Brian Browne was coauthor of 2002 Prop P and former member of the Revenue Bond Oversight Committee it created.
December 2016 / January 2017
Irecently met with District 3 Supervisor, Aaron Peskin, to discuss SFPUC financing and infrastructure issues. Supervisor Peskin's return to the Board is welcomed by all concerned about the SFPUC and prudent financial review. Let me go over some of the input I provided.
Using SFPUC's data I developed the above Table to summarize my concerns as to its financial stewardship. For the period 2016 – 2025 it forecast a modest annual increase in O&M of 2.01%. Debt service is forecast to increase annually by 9.01 percent. Currently it is stating debt service is 41.7 percent of total costs. By 2025 it predicts debt service will be 53.6 percent of total costs. This large increase in debt service to repay revenue bonds will drive total costs up by an annualized rate of 6.01 percent.

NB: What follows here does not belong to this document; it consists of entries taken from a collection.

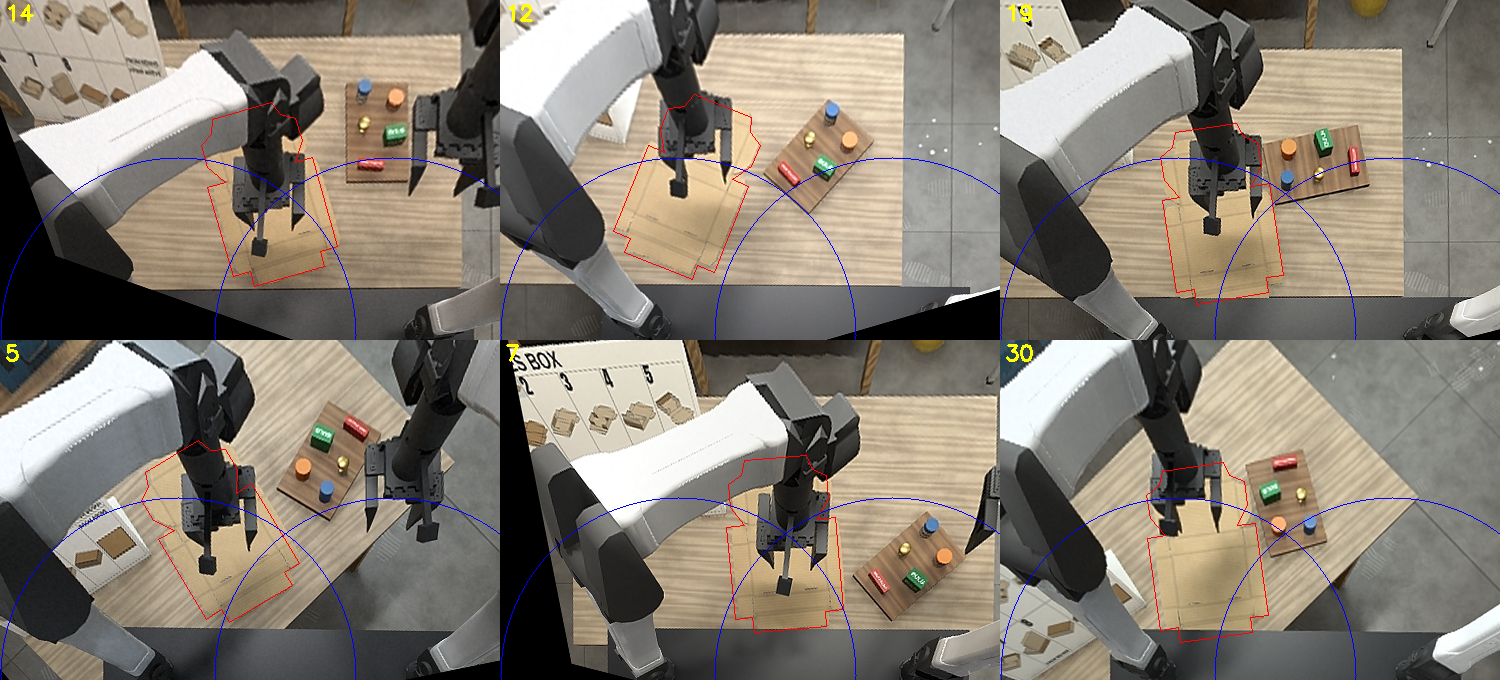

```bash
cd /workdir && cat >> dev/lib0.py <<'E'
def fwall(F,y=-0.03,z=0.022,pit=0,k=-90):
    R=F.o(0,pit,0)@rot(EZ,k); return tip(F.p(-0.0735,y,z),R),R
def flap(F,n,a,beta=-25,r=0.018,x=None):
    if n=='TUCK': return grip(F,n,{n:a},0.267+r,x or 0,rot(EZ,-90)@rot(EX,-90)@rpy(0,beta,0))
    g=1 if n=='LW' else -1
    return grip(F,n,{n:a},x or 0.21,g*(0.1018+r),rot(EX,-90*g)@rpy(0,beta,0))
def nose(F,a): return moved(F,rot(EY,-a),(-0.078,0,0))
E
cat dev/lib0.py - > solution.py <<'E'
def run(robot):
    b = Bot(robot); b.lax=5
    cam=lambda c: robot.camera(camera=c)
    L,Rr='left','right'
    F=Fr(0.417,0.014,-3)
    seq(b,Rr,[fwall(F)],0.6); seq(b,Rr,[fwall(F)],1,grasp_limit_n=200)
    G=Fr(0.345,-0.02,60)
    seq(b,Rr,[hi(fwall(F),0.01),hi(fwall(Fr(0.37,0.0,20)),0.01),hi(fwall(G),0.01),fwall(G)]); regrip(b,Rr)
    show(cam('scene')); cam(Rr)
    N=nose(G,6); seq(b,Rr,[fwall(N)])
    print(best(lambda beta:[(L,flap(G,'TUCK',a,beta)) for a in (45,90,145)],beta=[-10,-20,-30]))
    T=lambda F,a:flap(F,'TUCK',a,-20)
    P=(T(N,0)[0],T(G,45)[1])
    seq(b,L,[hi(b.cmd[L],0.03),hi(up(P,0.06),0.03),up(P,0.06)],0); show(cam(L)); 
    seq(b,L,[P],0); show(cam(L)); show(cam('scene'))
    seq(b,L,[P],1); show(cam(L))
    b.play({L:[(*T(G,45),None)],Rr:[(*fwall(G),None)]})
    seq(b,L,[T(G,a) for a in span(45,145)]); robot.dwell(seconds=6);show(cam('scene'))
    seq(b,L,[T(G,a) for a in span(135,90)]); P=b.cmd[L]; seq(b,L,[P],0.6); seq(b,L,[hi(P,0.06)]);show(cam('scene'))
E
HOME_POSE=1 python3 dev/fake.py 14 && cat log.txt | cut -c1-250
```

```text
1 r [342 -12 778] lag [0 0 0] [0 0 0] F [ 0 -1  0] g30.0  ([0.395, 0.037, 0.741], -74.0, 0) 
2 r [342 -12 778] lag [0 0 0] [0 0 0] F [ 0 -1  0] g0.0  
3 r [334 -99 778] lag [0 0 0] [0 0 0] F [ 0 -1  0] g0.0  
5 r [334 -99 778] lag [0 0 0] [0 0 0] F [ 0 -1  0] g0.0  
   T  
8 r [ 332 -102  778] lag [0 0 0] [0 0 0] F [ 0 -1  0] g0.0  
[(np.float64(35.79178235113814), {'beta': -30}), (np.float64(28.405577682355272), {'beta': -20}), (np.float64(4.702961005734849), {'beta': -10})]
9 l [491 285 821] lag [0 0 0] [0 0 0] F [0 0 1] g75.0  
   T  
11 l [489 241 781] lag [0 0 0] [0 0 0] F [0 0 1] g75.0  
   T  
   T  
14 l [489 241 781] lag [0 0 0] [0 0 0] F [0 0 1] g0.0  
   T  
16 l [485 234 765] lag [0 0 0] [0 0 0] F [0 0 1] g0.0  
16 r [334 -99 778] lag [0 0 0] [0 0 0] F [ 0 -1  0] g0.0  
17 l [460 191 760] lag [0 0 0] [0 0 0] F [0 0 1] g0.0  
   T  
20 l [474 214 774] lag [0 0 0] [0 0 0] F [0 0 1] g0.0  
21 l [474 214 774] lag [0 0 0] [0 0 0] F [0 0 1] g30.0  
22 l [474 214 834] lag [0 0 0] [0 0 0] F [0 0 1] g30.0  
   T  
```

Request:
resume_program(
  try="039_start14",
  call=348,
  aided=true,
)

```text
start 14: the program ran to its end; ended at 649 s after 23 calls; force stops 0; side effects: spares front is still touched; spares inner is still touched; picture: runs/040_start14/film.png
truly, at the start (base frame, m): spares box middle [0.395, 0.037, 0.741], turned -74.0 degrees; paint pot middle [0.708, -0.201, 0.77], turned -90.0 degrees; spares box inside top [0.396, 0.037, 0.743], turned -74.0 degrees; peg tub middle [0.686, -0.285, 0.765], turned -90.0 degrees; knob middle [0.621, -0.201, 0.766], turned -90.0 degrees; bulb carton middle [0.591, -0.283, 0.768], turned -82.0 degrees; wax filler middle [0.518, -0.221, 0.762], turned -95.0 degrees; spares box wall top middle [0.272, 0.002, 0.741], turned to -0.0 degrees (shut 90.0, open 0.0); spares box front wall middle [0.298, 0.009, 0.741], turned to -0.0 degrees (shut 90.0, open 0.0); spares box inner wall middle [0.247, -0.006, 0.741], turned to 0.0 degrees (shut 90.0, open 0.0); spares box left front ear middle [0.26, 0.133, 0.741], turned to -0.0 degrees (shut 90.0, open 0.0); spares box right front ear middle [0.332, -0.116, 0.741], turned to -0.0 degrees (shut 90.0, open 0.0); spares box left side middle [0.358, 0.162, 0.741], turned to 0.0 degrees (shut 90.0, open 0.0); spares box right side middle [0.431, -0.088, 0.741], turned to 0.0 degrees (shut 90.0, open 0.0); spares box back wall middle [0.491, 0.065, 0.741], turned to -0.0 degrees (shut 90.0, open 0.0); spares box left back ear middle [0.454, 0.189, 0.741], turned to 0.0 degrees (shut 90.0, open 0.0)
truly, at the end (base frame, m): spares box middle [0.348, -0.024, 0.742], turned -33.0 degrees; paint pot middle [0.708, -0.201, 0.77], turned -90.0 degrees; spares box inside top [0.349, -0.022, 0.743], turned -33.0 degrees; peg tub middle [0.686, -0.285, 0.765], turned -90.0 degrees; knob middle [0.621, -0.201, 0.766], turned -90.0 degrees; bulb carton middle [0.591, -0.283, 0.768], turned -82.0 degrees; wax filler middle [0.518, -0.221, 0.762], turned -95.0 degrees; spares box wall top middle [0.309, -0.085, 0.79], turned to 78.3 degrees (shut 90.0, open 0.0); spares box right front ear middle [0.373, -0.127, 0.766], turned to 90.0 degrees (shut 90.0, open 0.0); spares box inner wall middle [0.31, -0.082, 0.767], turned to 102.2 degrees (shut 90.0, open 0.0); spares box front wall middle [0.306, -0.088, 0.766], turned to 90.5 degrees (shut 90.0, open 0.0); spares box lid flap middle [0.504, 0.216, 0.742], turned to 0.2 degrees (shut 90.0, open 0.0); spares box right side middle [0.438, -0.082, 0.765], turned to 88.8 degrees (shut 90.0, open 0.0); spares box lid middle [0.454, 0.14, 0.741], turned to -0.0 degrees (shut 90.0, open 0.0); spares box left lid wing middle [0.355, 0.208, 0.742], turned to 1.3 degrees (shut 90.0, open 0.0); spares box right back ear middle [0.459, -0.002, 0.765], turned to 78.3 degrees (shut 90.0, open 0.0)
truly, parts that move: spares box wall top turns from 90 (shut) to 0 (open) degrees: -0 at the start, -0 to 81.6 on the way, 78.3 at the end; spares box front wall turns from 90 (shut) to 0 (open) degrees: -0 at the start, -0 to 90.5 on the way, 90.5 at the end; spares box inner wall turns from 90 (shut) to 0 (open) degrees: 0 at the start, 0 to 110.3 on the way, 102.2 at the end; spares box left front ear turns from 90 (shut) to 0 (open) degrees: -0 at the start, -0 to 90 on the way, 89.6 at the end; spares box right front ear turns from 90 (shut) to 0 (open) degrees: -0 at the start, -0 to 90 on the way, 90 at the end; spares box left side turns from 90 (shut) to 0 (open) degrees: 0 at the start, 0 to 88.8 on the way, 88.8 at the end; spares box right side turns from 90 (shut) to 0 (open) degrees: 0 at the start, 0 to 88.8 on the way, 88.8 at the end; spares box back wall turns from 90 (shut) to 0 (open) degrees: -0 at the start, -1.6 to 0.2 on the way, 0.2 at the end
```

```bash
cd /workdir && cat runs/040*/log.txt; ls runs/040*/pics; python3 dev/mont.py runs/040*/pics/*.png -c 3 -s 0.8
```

Serious thought must be given to adjust the marginal cost (supply) of resource use, especially during drought cycles. It is not obvious that the SFPUC has seriously considered this in its complex and implosive rate algorithm. There is no mention of "identification" as to supply vs. demand shifts. ”
During this period the SFPUC forecast that total water volumes sold will remain steady or fall slightly. An accurate forecast of volumetric sales is important. The general equation for setting a rate is to divide total costs (numerator) by total volumes (denominator). This is a benchmark coefficient used in the revenue requirement approach to ratemaking. Revenues = O&M + Debt + Other = Establishes Rates.
The SFPUC's rate model (algorithm) assumes that the elasticity of demand will remain at -0.25 (for every one percent increase in price quantity demanded will only decrease by .25 [hence the minus sign]) for the entire forecast period (2016-2025), and that the service area population growth will increase by 0.5 percent annually to offset decreasing customer demand by these large rate hikes. This estimation of -0.25 is a misuse of the concept of demand elasticity. Its validity as a policy tool and for decision making by the SFPUC (or by its consultants) must be seriously questioned.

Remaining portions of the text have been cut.